No creo que a ninguno de nuestros allegados, tiempo después, le haya sorprendido verdaderamente la noticia de su preñez. Quizás un poco a don Francesco, quien se enteró de la mala nueva al regresar de un largo viaje de negocios. Por fortuna, el asunto fue manejado con reservada discreción, sin desmanes ni escándalos, aunque con la obvia amarga decepción que mi injustificable conducta provocara.

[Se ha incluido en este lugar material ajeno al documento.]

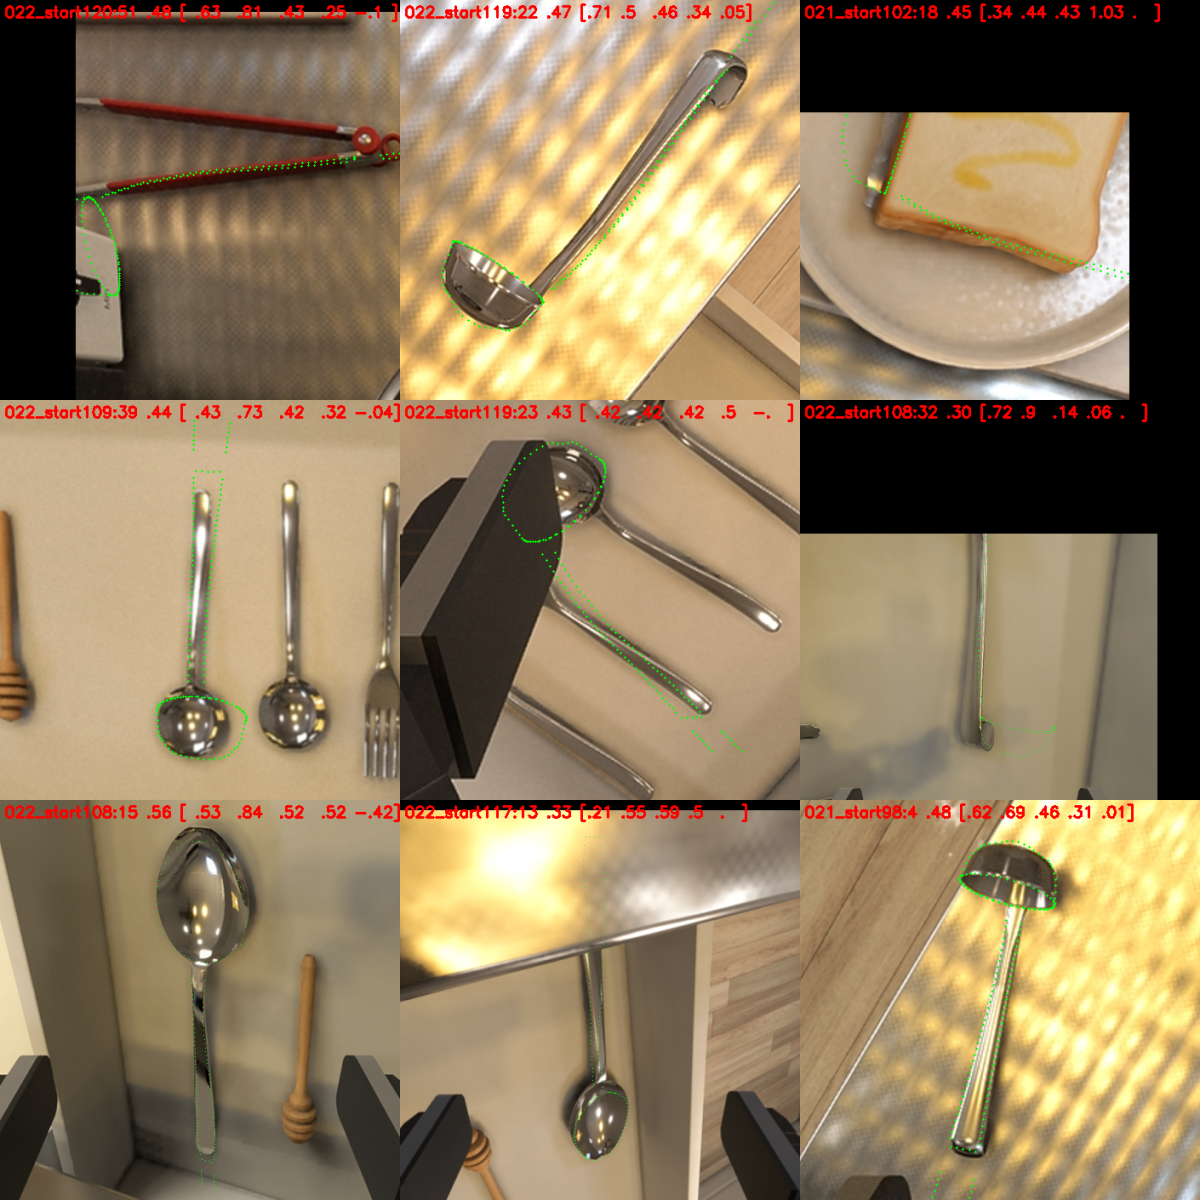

No hubo juicio, ni destierro, ni muerte resarcitoria, que hubiese gratamente preferido, para lavar el honor tan seriamente manchado de la afectada y su esposo. Sólo recuerdo vagamente que se acordó seguir adelante con el embarazo, cuyo producto gozaría del generoso reconocimiento de la paternidad de don Francesco, y que yo debía documentar mi terrible falta, para conocimiento de la humanidad, retratando a Lisa en su presente estado, sobre un panel de álamo.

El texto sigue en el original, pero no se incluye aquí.